4) No. Or yes, it is possible to have a line bundle like that. Let $\pi: X\to Z$ be a flat morphism from a smooth projective $4$-fold $X$ to a smooth projective $3$-fold $Z$, for instance a $\mathbb P^1$-bundle. Let $H\subset X$ be the pull-back of an ample line bundle from $Z$. Now if $Y$ is a general hyperplane section of $X$ that does not contain any fibre of $\pi$, then the induced map $Y\to Z$ is finite and hence $H\cap Y$ is an ample divisor.
Here is a concrete example: Let $Z$ be an arbitrary smooth projective threefold and let $\mathscr E$ be a rank $2$ vector bundle on $Z$ such that there exists a surjective map $\mathscr E\to \mathscr L$ onto a line bundle on $Z$. Consider $\pi: X=\mathbb P(\mathscr E)\to Z$ and observe that after twisting by the pull-back of a sufficiently ample line bundle on $Z$ we may assume that $\mathscr O_{\mathbb P(\mathscr E)}(1)$ is very ample. The surjective morphism $\mathscr E\to \mathscr L$ produces a section of $\pi$ and let us denote the image of that with $Y$. Just for kicks, notice that $Y\simeq Z$ so it can be any smooth projective variety and $Y\cap H$ corresponds to the divisor that pulls back to $H$ so it is indeed ample on $Y$. Also notice that $Y$ is a divisor on $X$ representing $\mathscr O_{\mathbb P(\mathscr E)}(1)$, so by the above assumption it is a hyperplane section of $X$. Choosing $\mathscr E\to \mathscr L$ generally makes $Y$ general but this is actually not necessary for the construction. Since $Y$ is a section, it intersects every fiber of $\pi$ in exactly $1$ point, so it cannot contain a fibre.

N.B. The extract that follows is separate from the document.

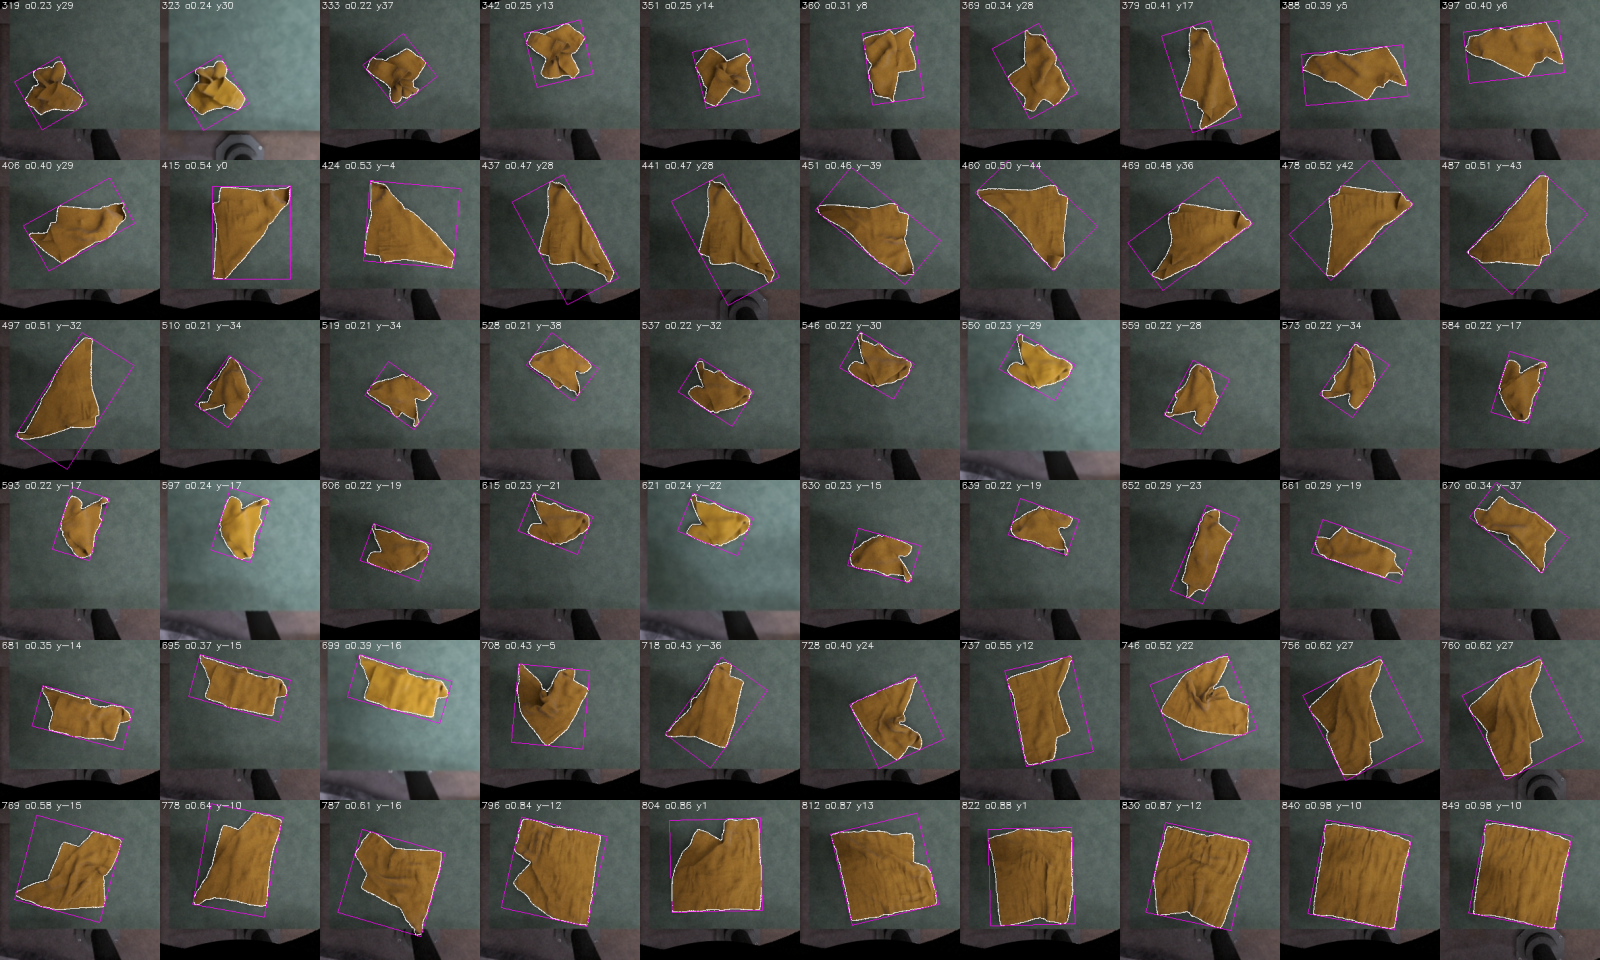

3.5) (inspired by Dave's answer): An interesting related problem is the connection between algebraic and homological equivalence. Again algebraic implies homological equivalence, but by a result of Griffiths (On the periods of certain rational integrals. I, II. Ann. of Math. (2) 90 (1969), 460-495; (2) 90 1969 496–541) they are not the same and in fact the difference can be quite large as proved by Clemens (Homological equivalence, modulo algebraic equivalence, is not finitely generated.
Inst. Hautes Études Sci. Publ. Math. No. 58 (1983), 19–38 (1984)).
Best Answer
A more direct approach is the following:
Let $X$ be the projective bundle $\pi:\mathbb{P}(\mathcal{E})\to \mathbb{P}^1$ where $\mathcal{E}=\mathcal{O}\oplus \mathcal{O}(-1) \oplus \mathcal{O}(-2)$. Let $M$ be the tautological bundle of $X$. It is easily checked that the ample line divisors $H_i$ on $X$ correspond to line bundles of the form $M^a\otimes \pi^*\mathcal{O}(b)$ with $b>2a$. We show that $Mov(X)$ is not spanned by products of the form $H_1\cdot H_2$.
Consider the line bundle $L=M\otimes \pi^*\mathcal{O}(-1)$. Using the Leray spectral sequence for the morphism $\pi$ we easily see that $L$ is not pseudoeffective. However, it is also straightforward to check that $$L\cdot H_1\cdot H_2=b_1+b_2-4>0$$ for $H_i=M\otimes \pi^*\mathcal{O}(b_i)$. Hence $L$ lies in the dual cone of $\overline{Q}(X)$ (using your notation). Now, if $\overline{Mov}(X)$ was generated by the $H_1\cdot H_2$'s this would imply that $L$ is pseudoeffective (by BDPP), a contradiction.